Ronnie waits. When it emerges that he has defeated us, he answers his own question.

“The automobile,” says Ronnie. “A bludgeon consisting of several thousand kilos of metal travelling at speeds in excess of thirty miles per hour. Dangerous in unskilled hands, which is most of them, but bloody lethal if you know a bit about how to use it.”

So, somewhat to our amazement, the first thing we learn is Automotive Tactical Engagement in Theory and Practice, suited to civil and urban warfare environments. It is an amazing amount of fun. We learn where you hit another car to make it spin out. We learn where to avoid pranging your own car in the course of an auto duel. We learn how to kill a car with sticks, chains, petrol, salt, guns and another car. We get jolted around and occasionally set on fire in our training suits, and we have a ball despite the injuries. Car combat is like sparring: it's about speed, distance and timing. And knowing what you have to hit to knock the other guy down. I am moderately bad at it, in a fun kind of way, and there are plenty of other people who are worse, including Richard P. Purvis and a woman by the name of Kitty who claims to have driven stick since she was nine. We demolish a small fleet of compacts and saloons, and two sixteen-seaters just for variety. It takes three days.

“Right,” says Ronnie Cheung, when the last door handle falls to the dust and Riley Tench clambers victorious from a wrecked Nissan, “mêlée.” Because most of the point of this, really, has been to get us used to getting thrown around and messed up and not caring about it. So we move on to hand-to-hand, which is more personal and more naked, because there isn't a three-foot crumple zone between you and the enemy. This is the bit where it's important that the project has a good dentist. It does, although I am fortunate enough not to need her services more than once before I get back into the habit of moving my head out of the way before doing anything else.

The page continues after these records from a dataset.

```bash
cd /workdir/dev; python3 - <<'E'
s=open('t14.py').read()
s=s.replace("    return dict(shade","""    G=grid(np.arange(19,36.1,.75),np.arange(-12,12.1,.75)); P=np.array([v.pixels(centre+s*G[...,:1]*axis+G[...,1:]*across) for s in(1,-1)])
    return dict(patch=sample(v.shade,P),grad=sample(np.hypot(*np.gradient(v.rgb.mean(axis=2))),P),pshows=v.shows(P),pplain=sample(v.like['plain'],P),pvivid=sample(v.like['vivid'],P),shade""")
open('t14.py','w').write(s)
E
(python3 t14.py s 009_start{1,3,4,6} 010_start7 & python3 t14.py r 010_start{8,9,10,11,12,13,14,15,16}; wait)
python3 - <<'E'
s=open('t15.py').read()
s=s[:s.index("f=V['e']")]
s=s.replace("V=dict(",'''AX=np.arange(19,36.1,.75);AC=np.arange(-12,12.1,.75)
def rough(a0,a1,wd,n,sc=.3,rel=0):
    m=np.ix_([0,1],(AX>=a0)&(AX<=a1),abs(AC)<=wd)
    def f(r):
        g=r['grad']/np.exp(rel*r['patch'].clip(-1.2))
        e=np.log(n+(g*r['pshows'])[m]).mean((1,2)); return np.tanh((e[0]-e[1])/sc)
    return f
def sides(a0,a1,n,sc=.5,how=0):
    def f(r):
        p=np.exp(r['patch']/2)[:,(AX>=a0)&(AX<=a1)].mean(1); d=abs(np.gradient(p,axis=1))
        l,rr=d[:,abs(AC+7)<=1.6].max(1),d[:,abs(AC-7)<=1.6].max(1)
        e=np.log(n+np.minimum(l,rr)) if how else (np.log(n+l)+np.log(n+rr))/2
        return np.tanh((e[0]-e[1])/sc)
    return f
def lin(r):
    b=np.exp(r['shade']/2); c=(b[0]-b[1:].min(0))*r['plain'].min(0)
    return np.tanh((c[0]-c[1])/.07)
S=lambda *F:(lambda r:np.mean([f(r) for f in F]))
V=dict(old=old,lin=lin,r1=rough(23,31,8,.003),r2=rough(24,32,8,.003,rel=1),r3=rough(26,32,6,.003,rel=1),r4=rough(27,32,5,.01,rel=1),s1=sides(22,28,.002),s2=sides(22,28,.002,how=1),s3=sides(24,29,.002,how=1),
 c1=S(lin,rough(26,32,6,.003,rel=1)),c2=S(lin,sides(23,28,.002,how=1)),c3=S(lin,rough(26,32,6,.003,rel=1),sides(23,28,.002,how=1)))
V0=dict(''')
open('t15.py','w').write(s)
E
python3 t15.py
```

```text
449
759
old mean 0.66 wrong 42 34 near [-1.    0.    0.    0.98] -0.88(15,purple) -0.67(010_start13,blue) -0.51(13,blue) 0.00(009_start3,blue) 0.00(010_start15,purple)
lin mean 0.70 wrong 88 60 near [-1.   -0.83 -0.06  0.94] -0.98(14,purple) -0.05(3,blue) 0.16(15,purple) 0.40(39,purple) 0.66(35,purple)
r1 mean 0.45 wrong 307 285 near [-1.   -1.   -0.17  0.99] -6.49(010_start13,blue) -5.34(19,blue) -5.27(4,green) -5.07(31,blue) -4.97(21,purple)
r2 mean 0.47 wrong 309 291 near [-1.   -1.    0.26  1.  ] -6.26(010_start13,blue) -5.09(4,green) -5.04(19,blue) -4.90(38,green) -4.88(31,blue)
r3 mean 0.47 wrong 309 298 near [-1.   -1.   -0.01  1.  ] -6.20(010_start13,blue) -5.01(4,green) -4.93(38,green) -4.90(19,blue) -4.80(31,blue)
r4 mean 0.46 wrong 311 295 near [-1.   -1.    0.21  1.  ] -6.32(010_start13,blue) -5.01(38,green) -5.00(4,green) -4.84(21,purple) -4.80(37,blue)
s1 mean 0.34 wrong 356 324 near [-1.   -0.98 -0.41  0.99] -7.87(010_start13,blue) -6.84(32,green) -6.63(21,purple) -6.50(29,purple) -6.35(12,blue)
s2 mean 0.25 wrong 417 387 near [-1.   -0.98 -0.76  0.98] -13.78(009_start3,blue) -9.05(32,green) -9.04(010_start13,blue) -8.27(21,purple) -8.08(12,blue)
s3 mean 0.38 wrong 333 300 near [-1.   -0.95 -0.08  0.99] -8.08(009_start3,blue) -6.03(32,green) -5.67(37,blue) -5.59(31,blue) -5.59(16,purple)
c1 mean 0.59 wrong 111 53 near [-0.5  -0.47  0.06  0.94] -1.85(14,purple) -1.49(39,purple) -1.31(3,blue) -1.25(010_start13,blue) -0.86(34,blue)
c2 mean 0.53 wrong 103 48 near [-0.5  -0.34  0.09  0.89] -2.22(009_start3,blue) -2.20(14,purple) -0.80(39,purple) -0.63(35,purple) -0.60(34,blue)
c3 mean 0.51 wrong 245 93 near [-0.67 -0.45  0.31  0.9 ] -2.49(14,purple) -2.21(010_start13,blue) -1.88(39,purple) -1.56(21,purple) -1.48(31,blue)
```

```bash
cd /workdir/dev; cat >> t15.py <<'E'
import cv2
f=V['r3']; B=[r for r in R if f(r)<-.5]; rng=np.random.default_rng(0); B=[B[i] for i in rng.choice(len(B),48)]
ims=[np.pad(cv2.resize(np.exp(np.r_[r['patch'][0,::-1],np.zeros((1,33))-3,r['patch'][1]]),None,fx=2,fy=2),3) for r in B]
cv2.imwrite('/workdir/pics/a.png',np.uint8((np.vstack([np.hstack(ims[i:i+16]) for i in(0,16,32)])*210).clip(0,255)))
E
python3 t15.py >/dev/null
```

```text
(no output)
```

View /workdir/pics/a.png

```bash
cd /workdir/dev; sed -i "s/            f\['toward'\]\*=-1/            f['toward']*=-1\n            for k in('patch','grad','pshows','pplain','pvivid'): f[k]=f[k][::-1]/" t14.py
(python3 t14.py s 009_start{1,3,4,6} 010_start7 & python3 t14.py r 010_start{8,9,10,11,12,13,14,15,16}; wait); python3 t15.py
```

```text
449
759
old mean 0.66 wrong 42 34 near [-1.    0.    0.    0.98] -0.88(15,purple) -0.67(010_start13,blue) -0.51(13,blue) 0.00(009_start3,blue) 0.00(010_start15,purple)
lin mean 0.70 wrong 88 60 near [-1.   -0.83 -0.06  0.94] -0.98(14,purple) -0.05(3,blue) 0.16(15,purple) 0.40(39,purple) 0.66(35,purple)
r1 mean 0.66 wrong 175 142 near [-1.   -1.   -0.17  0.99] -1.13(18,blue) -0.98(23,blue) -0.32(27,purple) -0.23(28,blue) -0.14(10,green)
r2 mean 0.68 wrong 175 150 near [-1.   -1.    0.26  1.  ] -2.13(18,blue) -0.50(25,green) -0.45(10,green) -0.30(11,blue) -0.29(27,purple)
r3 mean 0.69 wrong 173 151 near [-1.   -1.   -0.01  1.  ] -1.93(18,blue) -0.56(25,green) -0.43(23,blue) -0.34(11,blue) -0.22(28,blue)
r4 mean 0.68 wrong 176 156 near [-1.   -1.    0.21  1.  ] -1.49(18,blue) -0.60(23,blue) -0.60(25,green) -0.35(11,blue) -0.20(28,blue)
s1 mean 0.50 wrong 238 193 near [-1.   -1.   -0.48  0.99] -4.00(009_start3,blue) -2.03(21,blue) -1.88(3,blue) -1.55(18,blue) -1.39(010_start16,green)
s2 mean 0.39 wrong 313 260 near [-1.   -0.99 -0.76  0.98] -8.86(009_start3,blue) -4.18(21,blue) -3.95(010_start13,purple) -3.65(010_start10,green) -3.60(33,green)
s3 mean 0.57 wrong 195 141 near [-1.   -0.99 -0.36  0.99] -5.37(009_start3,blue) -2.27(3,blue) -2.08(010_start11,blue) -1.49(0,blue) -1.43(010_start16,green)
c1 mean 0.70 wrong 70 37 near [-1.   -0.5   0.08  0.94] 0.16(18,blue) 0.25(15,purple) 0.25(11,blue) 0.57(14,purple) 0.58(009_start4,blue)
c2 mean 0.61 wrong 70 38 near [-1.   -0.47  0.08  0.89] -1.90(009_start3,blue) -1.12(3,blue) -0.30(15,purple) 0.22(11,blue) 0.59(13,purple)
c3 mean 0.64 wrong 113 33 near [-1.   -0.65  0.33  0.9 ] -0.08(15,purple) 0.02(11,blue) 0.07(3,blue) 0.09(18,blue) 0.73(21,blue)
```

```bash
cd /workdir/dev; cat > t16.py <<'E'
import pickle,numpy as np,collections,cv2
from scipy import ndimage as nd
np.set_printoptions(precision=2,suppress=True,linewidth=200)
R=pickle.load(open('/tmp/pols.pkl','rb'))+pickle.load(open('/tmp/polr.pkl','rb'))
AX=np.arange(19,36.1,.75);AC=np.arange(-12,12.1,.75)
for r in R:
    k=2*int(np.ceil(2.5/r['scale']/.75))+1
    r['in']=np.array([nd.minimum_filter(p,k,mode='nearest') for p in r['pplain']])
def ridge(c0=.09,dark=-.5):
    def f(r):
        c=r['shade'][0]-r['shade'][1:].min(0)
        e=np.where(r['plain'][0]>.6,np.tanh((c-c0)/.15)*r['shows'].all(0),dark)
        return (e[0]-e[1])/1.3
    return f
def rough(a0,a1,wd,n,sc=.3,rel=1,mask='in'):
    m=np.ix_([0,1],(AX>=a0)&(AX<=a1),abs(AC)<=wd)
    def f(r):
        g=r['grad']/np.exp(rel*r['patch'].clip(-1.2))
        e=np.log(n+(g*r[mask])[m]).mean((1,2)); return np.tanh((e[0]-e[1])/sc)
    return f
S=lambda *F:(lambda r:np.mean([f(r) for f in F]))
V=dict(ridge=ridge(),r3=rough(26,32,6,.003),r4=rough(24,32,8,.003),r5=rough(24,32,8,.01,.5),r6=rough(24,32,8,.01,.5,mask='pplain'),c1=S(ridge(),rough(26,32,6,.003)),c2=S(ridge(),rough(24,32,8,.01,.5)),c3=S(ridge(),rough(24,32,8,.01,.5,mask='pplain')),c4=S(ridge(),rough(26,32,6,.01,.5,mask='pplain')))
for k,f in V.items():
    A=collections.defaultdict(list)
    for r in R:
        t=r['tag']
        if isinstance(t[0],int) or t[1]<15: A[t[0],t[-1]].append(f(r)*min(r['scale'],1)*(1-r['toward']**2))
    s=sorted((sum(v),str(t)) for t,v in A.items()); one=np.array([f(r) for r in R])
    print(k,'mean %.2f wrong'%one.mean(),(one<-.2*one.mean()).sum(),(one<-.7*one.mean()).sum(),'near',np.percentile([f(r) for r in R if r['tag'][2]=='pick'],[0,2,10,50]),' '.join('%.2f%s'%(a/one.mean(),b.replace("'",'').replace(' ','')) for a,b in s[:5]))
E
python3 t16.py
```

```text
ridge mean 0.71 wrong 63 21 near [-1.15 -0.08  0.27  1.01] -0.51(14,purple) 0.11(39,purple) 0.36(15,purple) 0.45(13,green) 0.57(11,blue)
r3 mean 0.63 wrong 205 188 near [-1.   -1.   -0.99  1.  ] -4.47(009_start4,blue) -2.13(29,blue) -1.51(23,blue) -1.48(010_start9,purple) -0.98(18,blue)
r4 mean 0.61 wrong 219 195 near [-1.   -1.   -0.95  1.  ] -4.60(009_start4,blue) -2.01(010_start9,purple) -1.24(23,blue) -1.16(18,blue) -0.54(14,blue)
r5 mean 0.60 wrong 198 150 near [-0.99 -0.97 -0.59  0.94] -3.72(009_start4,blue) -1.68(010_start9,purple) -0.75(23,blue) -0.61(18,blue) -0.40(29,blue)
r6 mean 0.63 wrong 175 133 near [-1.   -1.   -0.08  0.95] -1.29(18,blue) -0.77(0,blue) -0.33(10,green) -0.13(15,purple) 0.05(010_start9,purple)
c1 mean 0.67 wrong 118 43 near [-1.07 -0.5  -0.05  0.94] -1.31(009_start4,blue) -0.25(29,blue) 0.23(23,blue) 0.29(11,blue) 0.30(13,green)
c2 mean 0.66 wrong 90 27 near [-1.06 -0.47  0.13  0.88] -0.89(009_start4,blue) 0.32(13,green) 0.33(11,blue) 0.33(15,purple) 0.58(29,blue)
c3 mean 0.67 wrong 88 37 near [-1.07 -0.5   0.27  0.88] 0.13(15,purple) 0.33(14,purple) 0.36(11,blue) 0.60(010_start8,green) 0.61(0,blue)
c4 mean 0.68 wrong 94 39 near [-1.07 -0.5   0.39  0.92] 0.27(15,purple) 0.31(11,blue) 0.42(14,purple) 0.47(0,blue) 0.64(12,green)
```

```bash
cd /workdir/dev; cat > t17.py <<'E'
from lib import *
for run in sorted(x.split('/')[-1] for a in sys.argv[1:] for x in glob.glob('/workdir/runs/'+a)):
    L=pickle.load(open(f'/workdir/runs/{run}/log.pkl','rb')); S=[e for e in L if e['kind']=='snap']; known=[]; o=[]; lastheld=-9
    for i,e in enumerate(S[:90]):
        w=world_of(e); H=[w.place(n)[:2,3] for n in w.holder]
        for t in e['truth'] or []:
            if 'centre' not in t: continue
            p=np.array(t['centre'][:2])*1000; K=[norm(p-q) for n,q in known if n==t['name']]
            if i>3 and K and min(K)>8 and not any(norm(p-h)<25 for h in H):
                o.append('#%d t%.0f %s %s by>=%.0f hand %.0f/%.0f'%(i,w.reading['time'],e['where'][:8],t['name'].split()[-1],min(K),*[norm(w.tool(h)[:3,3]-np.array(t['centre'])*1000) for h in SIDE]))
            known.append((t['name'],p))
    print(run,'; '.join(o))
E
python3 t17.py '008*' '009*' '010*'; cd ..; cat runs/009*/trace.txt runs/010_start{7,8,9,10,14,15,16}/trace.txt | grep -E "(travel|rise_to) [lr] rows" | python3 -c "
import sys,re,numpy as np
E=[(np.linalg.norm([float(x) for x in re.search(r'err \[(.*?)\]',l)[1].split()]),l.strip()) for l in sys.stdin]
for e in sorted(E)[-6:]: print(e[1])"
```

And thus life goes on for a while. I train, I learn and I live in a little green room at the bottom of George Copsen and Professor Derek's anthill. Ronnie Cheung lives on the level above, which is exactly the same, chair for chair, but he has two rooms side by side which he has kicked through into one. He does not invite us into it, but once in a while we are required to meet him at his door so that we can run somewhere or tackle the assault course under fire. Every so often I get a 48-Leave (mostly because it's my turn, and occasionally because I am on the winning team in one of Ronnie Cheung's bizarre exercises, such as the one where you are locked in a room with a selection of foodstuffs and required to make a weapon—the point of this is that a) a weapon doesn't have to be something you hit someone with, it can be something they slip on or which gets in their eyes and hurts, b) weapons are everywhere and c) sometimes weapons are not everywhere, or an improvised weapon is genuinely more trouble than it's worth, and you should just belt the other guy as hard as you possibly can in the head), and when this happens I go and see Gonzo's parents in Cricklewood Cove. Sometimes I bang on my own front door, or let myself into my parents' home with the hidden key. Sometimes there is a note for me or a meal in the fridge, or a brace of old airline tickets in the waste bin in the hall. Mostly, I seek Ma Lubitsch's kitchen and the buzzing of the bees outside. I talk to her and to Old Man Lubitsch about life, and things, and trivia, and I wander around the Cove hoping to meet Elisabeth by accident. Sometimes I stand on the bluff where we scattered Master Wu's ashes and drink tea from a Thermos flask. Once, I think I see her climbing up towards me, but she never arrives.